Tank minimum maintenance, practical and inexpensive

My thoughts were pretty similar to yours... I wanted easy maintenance, so my tank is in the bathroom a few feet away from the toilet and bath tub. (I know, kind of lazy, but I'm also doing a fish bathroom so it works.) I originally thought a 5g would be perfect for a Betta, but then heard so many people say that a 5g would be more work than a 10g, and I didn't believe my counter could handle the extra weight.

DH and I both agreed the Eclipse 12 was just about the right size, and now that it's up, I agree. I'll get a beautiful center piece fish, a beautiful school of fish, some bottom critters.

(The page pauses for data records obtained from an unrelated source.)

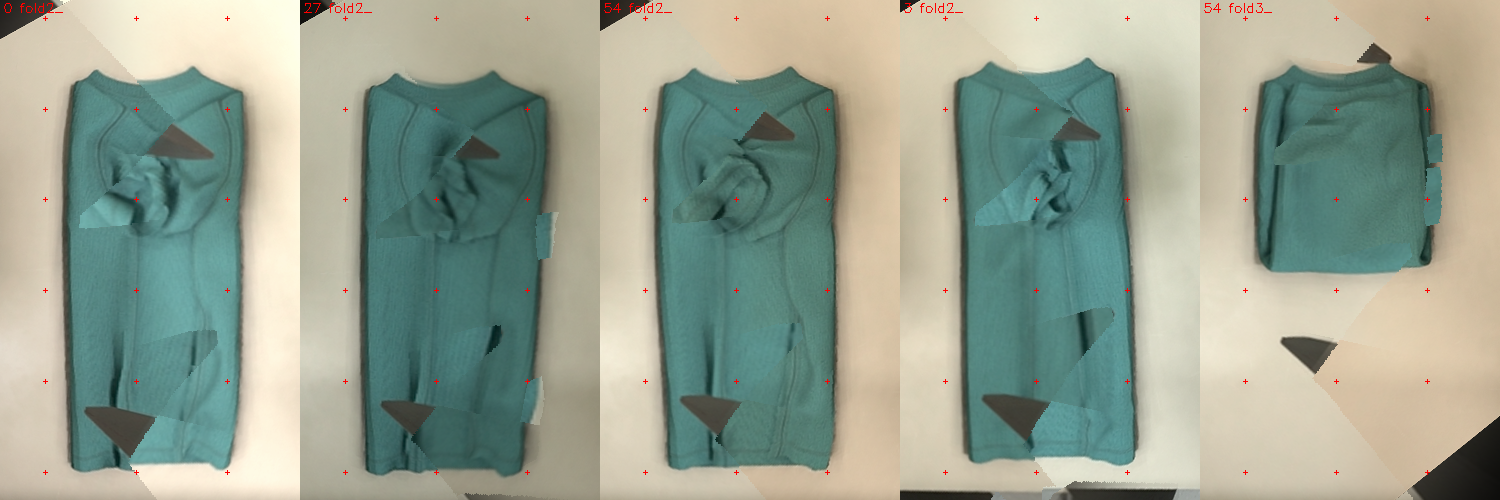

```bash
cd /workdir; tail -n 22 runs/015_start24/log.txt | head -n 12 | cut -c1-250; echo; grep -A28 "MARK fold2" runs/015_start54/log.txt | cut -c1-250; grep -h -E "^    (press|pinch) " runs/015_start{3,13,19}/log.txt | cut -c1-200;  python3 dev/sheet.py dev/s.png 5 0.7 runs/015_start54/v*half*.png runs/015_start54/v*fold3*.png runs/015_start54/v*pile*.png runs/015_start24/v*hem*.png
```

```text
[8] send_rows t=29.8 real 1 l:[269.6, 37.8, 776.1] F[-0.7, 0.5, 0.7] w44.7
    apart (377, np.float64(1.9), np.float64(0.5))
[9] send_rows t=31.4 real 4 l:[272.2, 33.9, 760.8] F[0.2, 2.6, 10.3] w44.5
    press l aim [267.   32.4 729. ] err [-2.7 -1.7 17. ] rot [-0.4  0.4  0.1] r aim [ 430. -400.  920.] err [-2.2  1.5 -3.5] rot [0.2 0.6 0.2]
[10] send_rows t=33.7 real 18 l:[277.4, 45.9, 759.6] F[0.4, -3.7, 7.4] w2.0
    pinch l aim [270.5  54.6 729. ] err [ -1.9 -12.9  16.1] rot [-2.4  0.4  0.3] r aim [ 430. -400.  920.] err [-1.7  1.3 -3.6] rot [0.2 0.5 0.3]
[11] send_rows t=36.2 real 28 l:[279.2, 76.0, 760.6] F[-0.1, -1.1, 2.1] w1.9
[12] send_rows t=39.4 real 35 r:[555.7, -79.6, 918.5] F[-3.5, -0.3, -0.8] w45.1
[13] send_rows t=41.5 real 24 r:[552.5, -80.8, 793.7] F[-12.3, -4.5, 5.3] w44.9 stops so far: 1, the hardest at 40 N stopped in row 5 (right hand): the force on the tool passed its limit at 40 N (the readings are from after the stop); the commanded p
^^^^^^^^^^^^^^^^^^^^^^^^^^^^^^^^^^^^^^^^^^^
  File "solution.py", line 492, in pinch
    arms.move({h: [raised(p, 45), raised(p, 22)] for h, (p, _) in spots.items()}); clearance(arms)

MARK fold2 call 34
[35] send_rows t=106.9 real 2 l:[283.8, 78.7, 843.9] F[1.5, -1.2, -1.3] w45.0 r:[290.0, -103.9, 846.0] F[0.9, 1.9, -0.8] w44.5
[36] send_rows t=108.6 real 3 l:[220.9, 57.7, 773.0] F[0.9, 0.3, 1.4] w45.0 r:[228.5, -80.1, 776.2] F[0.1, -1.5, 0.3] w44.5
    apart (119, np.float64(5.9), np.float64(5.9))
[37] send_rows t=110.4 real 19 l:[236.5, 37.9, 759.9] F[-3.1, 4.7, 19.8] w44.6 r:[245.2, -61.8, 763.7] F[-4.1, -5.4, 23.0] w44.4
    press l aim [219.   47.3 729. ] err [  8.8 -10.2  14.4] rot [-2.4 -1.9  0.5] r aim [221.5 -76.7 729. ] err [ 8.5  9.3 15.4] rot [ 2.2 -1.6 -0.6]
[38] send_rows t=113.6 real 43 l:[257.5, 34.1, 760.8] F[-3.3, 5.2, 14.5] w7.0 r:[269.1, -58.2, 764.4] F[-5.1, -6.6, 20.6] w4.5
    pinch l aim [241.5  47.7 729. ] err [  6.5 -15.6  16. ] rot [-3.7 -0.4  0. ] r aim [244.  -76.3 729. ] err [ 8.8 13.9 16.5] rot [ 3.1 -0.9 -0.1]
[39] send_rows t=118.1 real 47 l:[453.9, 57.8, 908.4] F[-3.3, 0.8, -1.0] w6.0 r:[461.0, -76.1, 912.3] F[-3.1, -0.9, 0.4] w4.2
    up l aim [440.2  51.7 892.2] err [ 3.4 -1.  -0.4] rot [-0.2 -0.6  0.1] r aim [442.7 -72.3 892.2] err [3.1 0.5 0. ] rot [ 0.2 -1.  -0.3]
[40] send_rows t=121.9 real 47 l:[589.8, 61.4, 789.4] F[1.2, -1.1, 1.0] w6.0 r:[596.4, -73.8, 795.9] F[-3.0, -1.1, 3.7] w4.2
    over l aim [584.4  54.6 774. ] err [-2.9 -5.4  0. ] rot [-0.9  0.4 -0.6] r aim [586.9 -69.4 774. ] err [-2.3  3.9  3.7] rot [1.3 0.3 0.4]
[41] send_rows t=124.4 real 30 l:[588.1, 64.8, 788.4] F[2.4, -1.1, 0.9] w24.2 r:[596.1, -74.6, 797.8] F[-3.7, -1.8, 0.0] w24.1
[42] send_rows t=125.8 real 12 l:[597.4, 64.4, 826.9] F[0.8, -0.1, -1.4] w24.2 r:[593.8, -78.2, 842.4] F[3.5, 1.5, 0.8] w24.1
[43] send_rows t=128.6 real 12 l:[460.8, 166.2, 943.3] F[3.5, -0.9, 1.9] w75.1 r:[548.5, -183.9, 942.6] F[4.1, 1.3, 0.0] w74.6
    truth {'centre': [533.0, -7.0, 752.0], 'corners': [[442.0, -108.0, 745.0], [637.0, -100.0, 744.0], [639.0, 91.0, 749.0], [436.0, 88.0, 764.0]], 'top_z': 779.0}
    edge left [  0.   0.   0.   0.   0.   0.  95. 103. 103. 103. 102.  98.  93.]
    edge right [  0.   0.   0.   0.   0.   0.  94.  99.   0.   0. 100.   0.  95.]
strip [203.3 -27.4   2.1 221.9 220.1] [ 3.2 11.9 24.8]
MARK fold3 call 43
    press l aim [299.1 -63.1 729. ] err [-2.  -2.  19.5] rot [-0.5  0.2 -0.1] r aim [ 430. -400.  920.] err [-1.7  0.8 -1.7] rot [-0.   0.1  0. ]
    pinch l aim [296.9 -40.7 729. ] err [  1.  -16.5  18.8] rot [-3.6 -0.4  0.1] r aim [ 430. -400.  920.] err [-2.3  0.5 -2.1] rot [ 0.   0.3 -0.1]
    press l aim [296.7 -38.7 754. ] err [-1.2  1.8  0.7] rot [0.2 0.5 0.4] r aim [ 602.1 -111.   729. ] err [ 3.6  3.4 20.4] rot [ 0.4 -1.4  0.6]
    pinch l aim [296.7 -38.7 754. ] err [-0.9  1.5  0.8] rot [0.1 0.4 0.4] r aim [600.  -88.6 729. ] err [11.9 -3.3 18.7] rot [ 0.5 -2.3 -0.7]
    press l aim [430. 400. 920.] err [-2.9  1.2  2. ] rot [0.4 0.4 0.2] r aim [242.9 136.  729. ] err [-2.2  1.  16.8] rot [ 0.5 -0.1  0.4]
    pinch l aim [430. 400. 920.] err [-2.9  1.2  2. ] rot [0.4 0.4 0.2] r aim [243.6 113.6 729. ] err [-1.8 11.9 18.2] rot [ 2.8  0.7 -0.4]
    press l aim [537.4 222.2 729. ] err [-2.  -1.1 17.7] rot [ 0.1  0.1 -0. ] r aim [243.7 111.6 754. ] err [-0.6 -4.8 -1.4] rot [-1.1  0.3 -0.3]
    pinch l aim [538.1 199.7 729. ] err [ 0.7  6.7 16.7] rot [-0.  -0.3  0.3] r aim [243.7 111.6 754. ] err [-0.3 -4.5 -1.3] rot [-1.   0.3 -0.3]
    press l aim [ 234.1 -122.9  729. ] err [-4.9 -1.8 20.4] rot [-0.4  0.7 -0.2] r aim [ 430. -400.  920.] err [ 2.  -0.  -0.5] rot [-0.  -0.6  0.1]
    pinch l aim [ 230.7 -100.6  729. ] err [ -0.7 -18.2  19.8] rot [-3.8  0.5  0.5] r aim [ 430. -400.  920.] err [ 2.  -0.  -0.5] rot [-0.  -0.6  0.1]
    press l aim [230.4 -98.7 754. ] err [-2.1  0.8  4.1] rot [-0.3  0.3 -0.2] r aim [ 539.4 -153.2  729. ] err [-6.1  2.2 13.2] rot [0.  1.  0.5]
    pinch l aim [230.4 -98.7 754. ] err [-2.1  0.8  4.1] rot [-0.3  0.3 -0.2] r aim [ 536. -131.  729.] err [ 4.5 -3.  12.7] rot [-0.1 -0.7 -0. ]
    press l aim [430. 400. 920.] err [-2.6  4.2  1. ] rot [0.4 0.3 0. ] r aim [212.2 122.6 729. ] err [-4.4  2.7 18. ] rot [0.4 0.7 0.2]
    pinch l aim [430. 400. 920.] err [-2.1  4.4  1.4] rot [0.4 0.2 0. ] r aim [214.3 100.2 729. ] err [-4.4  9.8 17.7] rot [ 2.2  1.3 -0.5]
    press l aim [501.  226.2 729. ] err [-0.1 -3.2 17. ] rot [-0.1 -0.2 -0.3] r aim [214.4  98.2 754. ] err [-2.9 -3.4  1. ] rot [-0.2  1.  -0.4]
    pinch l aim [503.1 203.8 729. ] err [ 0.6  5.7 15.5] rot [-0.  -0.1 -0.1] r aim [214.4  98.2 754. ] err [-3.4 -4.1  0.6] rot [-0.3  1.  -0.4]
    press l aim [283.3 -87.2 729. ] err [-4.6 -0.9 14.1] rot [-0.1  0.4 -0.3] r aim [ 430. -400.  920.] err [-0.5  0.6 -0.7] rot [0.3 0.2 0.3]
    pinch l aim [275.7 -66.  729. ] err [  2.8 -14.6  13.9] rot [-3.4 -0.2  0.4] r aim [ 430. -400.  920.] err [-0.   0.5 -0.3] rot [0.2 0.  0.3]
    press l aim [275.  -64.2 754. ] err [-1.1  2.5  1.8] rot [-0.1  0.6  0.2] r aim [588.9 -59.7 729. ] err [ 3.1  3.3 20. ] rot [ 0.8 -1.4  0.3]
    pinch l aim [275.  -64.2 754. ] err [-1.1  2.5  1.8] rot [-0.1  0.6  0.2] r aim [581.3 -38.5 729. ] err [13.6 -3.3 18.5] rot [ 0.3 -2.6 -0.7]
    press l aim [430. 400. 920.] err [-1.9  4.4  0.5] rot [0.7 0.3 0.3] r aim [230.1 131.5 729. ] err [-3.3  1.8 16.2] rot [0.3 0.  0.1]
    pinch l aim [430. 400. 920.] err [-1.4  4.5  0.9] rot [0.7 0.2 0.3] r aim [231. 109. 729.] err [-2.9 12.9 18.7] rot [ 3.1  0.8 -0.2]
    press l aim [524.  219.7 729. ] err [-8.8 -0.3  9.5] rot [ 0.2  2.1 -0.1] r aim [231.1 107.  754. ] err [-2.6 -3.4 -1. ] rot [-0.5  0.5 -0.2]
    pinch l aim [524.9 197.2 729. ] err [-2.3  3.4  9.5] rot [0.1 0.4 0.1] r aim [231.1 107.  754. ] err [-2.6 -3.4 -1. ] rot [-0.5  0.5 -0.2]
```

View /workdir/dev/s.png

I got dried/dyed plants that are real so they look/feel real, but require no maintenance. I will be adding a few small real, low maintenance ones to balance things out.

I have a Seachem Ammonia Alert next to my thermometer, and plan to get a pH monitor as well, so I can eyeball these critical things.

The tank is only a month old (has been redone several times) and is currently cycling, so I don't have a maintenance plan yet. But it'll be pretty often, since it's so conveniently located.

I also do not have sand... I'd had it previously and it was a challenge to clean.
 
If you really want to make your maintenence easy, add an auto water change system (what rallysman has on his tank), with a "syphon reciever" added to the drain from the tank. That's what I think I might do with my FW tanks, maintence should take less than 10-20 minutes a month for a lot of tanks.
 
Get a large tank with good filtration and one fish. The more fish you add the quicker the tank will get dirty. 10 gallon with 1 betta is the rule I use. I have two 55's with very few fish. The fish are happy and the tank stays clean.
 
garbon2535 said:
Get a large tank with good filtration and one fish. The more fish you add the quicker the tank will get dirty. 10 gallon with 1 betta is the rule I use. I have two 55's with very few fish. The fish are happy and the tank stays clean.

He could also use that rule on small schooling fish, with very little bioload (tetras/danios perhaps?), still get the benefit of individual fish, but enough of a school that it would look nice.